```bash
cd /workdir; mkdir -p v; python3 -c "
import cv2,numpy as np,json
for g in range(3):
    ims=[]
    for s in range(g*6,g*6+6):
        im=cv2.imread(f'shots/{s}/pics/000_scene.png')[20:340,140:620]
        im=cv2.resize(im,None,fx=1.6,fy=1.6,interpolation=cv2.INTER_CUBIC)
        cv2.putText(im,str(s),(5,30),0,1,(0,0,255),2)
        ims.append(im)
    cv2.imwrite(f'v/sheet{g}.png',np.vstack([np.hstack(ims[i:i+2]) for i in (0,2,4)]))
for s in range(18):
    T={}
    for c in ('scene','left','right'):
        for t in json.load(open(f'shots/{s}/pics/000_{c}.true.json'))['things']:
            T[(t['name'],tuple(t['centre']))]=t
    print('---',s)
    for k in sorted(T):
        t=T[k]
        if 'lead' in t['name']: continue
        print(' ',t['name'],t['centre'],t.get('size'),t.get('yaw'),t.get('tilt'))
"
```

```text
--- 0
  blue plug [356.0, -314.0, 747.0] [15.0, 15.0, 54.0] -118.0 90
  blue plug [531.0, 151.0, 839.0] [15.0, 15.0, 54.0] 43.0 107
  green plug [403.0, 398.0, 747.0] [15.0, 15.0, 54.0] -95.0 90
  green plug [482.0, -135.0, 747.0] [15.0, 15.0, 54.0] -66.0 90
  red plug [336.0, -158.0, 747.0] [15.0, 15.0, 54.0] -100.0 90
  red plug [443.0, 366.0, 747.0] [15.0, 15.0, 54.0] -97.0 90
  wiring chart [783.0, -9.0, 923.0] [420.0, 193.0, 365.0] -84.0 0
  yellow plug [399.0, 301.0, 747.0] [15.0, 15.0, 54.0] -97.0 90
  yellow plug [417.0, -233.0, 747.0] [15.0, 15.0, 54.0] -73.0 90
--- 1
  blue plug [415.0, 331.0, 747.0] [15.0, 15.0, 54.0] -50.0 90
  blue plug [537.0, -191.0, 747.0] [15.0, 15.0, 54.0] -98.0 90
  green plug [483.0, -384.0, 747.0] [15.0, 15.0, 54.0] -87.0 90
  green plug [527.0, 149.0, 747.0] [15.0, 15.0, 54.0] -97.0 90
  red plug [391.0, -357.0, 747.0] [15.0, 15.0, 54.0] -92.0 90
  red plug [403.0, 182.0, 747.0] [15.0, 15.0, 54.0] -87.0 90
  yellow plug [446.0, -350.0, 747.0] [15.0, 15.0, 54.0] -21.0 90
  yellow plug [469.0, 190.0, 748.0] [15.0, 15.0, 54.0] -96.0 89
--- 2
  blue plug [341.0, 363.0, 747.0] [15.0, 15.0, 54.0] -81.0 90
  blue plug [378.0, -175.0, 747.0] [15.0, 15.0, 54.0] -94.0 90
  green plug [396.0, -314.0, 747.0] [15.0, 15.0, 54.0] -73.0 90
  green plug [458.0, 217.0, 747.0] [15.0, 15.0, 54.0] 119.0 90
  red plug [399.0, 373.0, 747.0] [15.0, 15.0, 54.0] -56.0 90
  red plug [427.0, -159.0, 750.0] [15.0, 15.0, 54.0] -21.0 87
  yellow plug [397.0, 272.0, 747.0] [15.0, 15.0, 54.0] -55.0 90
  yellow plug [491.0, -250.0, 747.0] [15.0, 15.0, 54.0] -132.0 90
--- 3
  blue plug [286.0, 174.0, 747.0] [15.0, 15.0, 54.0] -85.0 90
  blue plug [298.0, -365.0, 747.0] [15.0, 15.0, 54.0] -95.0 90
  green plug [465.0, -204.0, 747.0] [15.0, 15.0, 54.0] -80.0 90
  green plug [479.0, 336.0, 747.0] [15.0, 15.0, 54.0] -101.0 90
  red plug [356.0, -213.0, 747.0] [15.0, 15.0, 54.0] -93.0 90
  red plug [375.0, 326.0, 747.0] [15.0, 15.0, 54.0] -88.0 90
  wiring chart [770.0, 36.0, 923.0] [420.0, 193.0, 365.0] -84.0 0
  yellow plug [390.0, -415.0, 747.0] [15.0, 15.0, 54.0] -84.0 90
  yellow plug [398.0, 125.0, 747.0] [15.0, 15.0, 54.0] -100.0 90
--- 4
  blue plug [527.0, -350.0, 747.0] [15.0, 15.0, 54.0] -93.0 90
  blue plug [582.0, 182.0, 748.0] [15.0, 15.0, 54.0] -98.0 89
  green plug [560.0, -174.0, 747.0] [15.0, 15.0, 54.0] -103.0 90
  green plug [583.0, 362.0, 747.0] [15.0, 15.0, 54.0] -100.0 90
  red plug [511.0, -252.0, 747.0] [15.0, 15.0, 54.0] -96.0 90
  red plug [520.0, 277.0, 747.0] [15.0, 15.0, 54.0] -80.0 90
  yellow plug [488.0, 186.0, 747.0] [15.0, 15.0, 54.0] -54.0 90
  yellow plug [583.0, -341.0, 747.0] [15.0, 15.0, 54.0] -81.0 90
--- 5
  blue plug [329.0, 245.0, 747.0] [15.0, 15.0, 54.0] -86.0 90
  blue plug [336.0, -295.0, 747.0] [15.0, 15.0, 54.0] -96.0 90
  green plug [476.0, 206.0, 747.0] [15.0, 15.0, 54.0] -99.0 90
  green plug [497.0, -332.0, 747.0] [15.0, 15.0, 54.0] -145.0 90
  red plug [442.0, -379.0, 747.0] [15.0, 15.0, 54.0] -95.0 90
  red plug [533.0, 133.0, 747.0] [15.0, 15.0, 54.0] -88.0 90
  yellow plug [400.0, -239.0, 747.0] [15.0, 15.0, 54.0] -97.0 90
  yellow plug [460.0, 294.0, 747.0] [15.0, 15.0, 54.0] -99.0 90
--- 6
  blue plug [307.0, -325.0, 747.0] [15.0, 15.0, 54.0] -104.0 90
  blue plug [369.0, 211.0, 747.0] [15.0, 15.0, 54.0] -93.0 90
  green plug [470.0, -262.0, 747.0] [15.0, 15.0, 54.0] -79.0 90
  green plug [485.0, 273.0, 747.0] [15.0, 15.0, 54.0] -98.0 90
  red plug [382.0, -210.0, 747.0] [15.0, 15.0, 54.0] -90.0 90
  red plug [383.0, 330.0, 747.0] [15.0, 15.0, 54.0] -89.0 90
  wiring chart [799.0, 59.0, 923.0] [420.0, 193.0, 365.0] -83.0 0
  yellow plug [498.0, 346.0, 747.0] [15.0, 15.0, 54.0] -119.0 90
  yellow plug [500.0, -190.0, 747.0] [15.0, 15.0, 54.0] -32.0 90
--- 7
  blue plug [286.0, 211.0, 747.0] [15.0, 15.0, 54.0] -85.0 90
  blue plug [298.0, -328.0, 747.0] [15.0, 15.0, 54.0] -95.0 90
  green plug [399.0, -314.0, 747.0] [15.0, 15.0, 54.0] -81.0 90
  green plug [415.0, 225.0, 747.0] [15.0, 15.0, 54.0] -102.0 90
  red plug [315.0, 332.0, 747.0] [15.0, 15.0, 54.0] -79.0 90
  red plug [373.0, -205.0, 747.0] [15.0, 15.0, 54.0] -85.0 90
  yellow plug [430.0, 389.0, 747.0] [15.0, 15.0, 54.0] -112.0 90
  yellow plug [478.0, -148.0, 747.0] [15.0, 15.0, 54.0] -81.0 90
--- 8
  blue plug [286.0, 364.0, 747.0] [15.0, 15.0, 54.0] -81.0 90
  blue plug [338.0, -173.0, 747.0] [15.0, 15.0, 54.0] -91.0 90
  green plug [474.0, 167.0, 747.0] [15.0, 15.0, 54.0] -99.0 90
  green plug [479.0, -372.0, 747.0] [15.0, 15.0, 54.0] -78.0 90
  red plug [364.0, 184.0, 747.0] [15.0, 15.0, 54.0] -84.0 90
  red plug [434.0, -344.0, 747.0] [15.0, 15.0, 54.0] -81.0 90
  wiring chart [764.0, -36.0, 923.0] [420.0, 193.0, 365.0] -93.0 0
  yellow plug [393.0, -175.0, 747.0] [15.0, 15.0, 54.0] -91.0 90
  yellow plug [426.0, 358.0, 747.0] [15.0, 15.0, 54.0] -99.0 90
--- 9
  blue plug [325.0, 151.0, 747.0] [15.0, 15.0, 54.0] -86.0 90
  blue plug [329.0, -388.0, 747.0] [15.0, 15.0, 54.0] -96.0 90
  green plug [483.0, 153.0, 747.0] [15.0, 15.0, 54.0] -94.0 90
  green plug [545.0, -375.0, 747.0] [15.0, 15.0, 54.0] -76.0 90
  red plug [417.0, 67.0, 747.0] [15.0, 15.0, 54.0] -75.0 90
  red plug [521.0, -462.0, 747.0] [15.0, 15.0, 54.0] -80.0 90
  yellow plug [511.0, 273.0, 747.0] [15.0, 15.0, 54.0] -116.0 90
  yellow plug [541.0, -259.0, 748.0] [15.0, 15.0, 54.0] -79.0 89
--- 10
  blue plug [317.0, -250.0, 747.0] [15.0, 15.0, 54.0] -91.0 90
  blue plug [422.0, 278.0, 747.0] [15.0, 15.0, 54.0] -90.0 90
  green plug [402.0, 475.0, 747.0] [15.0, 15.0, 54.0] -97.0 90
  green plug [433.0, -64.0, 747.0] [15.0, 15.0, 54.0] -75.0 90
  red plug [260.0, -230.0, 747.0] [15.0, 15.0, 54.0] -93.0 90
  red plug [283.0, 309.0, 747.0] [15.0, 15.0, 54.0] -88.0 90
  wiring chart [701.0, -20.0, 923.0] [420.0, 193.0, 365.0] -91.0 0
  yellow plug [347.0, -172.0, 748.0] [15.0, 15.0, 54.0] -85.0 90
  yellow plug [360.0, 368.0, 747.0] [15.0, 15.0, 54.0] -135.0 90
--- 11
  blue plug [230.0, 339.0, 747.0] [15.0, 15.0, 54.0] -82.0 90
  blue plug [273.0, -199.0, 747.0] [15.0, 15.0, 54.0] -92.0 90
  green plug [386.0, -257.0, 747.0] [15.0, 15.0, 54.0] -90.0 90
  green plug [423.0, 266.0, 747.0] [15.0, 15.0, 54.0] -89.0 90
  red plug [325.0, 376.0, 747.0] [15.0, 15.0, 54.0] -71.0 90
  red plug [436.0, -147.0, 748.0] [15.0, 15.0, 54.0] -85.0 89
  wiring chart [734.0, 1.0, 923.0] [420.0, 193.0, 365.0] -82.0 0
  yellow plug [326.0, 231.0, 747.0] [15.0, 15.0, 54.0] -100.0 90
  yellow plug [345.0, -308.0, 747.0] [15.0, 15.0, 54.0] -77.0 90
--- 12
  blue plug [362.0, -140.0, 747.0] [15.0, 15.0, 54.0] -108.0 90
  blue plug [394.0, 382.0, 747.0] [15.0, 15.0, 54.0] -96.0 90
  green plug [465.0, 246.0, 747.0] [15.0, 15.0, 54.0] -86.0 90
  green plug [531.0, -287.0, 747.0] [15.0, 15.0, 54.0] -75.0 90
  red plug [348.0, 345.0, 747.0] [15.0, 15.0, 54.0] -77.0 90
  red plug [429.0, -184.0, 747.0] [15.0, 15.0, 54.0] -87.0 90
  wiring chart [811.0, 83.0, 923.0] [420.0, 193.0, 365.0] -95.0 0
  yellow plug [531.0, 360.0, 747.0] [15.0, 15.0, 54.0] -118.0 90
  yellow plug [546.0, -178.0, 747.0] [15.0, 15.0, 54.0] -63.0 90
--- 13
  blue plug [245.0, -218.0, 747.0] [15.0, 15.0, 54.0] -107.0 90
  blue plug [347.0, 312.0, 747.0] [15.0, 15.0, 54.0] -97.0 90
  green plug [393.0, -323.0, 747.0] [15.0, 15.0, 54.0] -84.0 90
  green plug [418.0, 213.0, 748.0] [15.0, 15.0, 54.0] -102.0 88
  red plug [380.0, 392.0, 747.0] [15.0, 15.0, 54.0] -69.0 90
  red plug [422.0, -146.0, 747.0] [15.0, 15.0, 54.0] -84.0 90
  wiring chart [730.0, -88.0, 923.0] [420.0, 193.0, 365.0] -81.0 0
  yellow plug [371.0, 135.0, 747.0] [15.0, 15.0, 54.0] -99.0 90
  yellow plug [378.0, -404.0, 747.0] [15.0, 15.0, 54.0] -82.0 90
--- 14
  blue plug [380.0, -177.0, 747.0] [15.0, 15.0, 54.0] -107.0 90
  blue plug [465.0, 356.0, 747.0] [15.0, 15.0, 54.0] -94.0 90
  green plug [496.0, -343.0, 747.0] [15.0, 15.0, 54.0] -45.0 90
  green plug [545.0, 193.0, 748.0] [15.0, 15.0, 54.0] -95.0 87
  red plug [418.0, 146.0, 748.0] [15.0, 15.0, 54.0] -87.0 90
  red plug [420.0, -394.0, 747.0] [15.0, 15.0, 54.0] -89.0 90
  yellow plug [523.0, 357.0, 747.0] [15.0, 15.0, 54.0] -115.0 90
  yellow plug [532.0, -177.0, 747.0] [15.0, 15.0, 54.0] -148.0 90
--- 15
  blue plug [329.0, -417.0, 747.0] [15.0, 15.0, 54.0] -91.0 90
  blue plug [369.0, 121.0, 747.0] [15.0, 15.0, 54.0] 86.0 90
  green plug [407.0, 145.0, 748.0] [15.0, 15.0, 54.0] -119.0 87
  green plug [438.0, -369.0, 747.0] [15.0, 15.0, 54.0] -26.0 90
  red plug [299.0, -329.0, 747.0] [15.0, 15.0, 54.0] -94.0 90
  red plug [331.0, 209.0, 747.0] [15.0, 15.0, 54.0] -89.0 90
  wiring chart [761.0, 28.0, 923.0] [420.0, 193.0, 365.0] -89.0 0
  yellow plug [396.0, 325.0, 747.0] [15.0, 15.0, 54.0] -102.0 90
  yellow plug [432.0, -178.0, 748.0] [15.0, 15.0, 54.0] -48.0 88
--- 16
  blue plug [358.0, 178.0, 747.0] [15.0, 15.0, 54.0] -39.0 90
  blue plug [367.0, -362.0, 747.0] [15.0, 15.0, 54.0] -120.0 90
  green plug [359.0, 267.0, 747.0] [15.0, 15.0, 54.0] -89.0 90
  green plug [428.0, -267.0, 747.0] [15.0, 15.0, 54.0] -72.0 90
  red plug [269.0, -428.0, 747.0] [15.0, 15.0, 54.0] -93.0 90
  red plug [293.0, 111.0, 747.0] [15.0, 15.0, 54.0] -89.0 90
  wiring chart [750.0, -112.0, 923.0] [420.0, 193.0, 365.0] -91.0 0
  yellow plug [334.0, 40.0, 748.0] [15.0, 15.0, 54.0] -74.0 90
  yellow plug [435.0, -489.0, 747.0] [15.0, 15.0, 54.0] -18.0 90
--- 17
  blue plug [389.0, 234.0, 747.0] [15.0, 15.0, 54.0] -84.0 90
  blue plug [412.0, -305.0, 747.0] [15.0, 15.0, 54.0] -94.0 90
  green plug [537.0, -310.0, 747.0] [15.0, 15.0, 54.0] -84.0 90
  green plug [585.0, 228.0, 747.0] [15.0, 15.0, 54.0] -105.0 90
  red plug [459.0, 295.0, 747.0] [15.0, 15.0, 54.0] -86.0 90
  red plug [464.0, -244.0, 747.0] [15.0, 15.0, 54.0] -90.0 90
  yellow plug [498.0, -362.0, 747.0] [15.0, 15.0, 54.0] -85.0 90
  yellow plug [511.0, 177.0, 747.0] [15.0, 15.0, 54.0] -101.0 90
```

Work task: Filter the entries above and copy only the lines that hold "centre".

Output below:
            T[(t['name'],tuple(t['centre']))]=t
        print(' ',t['name'],t['centre'],t.get('size'),t.get('yaw'),t.get('tilt'))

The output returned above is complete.